Based on these experiences, it's my believe that it has nothing to do with being an adult or not. It's all about whether you're willing to commit to a set schedule and stick to it. It's about making a choice that the game won't be co-opted unless it's unpreventable.

Really sorry to hear about your group, Tom. Next time you give it a go, I hope you find one willing to prioritize the game enough to keep a set schedule. :(


There are two Google groups, and one persistent Skype chat group that run a fair bit of PFS scenarios using Ventrilo and Maptools.

https://groups.google.com/forum/#!topic/undergroundgm/DmKUeinaxxA

https://groups.google.com/forum/#!topic/undergroundgm/

We've got two slots open for a Carrion Hill game - read the message in the first link.
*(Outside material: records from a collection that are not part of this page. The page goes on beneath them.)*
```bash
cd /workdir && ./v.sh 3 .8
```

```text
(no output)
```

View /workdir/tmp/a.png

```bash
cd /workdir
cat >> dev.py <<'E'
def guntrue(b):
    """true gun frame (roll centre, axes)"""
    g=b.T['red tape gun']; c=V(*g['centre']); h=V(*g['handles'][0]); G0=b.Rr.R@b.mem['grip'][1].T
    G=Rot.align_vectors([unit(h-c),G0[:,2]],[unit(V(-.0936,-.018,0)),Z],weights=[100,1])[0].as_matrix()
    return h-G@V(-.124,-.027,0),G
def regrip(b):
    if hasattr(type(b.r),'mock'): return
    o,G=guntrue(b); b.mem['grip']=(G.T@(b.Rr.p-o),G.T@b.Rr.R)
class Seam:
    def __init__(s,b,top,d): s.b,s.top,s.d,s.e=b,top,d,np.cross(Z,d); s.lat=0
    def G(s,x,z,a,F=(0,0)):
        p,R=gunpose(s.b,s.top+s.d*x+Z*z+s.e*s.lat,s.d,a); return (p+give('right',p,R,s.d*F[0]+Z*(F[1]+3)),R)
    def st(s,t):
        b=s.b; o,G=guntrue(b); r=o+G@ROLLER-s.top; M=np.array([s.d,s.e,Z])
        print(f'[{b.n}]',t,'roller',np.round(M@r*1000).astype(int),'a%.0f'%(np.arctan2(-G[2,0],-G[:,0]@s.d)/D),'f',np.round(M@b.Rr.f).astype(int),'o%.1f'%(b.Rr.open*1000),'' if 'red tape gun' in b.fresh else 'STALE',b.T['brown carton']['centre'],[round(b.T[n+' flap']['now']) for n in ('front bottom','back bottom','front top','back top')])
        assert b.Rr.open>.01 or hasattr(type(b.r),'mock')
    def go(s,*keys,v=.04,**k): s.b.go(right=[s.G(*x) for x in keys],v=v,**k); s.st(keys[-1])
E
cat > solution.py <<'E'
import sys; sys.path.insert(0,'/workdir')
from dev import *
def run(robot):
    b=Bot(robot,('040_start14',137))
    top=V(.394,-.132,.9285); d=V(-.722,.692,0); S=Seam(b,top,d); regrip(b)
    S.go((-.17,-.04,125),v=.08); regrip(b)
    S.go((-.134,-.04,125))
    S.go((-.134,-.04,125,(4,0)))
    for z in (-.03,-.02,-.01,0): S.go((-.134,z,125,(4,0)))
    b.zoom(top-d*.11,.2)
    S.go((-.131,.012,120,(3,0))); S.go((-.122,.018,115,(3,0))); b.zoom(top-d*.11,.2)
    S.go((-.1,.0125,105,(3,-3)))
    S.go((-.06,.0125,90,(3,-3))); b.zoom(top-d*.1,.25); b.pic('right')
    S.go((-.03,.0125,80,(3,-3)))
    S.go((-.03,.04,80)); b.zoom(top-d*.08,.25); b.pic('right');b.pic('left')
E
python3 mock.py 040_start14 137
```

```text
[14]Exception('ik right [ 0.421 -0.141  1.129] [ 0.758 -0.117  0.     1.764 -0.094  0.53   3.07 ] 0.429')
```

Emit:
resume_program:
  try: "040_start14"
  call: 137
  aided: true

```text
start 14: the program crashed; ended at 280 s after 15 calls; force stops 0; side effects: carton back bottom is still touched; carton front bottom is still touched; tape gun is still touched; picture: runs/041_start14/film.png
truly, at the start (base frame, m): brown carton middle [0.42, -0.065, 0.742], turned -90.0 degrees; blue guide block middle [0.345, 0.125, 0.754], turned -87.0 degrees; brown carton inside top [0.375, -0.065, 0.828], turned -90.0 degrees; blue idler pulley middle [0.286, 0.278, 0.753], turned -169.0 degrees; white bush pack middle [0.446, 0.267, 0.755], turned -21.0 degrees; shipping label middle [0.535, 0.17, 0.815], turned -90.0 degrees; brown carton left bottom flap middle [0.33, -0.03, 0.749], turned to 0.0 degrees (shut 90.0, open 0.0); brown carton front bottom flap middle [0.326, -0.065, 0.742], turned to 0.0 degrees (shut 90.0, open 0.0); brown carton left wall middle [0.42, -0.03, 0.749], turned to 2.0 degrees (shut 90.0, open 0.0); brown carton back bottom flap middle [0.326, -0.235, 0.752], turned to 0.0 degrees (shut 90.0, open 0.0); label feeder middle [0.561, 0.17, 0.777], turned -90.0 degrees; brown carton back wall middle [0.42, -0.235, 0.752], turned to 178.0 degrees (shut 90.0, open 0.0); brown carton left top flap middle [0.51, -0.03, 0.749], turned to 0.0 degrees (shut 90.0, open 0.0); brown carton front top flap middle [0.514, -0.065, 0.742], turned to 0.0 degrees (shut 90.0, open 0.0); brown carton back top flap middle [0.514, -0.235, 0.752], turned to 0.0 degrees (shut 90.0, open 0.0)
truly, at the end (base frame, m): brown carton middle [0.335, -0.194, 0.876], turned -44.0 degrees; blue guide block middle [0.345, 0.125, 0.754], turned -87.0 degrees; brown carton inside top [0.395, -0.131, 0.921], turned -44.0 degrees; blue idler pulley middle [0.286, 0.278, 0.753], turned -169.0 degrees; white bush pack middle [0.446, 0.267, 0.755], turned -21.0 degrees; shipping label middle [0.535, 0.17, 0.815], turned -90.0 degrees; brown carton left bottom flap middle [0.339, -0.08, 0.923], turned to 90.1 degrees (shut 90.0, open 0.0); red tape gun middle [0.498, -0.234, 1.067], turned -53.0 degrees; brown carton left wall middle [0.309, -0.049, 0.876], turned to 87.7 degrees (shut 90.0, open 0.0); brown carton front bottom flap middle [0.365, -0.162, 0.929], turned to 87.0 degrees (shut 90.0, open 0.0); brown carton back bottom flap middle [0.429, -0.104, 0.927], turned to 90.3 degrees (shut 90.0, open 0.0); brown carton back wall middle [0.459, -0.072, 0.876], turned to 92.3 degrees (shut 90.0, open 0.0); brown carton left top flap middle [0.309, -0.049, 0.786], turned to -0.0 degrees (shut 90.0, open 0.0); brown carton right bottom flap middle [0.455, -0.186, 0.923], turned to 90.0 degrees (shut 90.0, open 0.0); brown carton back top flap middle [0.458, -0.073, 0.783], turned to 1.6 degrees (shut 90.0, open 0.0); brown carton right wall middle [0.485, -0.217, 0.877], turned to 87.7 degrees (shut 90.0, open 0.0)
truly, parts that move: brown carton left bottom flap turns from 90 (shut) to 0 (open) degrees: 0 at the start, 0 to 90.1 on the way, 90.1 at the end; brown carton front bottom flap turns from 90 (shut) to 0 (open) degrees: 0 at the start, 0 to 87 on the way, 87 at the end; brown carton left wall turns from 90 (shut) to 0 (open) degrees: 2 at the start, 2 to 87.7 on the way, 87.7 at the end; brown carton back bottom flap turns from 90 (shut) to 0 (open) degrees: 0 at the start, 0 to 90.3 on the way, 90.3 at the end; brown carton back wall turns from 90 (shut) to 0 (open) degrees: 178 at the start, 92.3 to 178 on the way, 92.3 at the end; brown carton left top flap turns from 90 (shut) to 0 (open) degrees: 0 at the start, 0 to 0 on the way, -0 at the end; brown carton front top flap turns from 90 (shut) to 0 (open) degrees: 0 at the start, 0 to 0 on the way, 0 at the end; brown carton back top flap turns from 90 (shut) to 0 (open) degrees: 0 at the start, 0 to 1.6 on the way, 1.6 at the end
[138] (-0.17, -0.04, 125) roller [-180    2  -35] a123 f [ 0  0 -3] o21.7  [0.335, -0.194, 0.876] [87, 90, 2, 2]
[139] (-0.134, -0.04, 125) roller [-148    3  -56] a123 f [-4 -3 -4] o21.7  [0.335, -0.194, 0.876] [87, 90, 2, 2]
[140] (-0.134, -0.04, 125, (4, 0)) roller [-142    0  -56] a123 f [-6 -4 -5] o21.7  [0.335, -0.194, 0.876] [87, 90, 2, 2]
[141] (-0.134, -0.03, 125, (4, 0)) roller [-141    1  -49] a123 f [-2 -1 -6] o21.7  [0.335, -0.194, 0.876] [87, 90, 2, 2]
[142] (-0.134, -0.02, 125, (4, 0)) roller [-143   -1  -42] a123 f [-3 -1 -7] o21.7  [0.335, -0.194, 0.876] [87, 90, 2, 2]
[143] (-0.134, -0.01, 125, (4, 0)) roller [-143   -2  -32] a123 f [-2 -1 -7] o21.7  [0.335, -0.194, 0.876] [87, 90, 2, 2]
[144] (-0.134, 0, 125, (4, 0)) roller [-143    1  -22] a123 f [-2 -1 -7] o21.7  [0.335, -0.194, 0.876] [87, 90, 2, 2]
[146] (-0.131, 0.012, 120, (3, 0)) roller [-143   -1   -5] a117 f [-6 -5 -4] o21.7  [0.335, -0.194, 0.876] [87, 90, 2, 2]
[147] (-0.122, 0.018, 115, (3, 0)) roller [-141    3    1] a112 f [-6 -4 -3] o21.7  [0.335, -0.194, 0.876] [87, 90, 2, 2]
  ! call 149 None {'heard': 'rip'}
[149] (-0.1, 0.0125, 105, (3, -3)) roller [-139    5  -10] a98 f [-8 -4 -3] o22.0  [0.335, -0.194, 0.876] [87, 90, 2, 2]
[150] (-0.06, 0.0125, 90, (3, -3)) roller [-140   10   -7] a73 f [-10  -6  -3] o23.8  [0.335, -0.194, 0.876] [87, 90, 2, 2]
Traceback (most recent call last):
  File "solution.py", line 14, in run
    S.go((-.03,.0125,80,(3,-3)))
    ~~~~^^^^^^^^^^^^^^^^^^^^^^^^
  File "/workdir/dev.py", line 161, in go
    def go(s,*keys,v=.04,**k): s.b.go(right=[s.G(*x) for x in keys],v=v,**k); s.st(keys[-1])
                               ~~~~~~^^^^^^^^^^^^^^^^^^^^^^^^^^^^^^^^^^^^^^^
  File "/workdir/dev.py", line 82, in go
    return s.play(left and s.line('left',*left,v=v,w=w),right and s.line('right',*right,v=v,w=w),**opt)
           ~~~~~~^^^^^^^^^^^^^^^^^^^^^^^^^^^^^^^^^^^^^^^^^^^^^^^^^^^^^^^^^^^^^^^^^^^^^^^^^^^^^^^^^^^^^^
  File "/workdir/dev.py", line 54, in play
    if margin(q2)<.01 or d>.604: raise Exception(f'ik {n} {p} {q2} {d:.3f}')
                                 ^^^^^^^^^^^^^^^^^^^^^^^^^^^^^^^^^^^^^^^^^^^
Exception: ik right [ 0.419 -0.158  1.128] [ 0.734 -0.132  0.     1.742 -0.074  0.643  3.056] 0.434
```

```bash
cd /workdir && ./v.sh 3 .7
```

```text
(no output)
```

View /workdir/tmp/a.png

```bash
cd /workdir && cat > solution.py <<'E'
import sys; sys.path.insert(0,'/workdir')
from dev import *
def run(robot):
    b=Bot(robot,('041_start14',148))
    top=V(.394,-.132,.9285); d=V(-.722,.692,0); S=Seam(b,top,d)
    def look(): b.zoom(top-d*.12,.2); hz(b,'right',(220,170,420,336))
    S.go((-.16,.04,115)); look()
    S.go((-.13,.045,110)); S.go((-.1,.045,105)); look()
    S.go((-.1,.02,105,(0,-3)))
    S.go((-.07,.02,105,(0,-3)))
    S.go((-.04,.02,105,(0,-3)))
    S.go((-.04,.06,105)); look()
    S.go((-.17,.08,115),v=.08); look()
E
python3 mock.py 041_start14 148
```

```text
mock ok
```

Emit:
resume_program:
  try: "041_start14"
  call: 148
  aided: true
https://groups.google.com/forum/#!topic/pathfinder-society-online-collectiv e/ is the other mailing list for finding PFS games.

Craig Yack and Joshua Blazej also run on TTopRPG and Skype.

If you're doing audio and playing online, do everyone two favors:

1) Use something other than Skype for audio. Skype's audio latency is pretty horrific.
2) Get a headset, please, and use it to make sure that you don't echo or drown out everyone else.


I also recommend Obsidianportal.com for finding groups, either online or local, and is generally a great tool RPG groups. I game with my old group thru skype and it works out pretty well (I moved to the east coast for law school) for over 3 years now.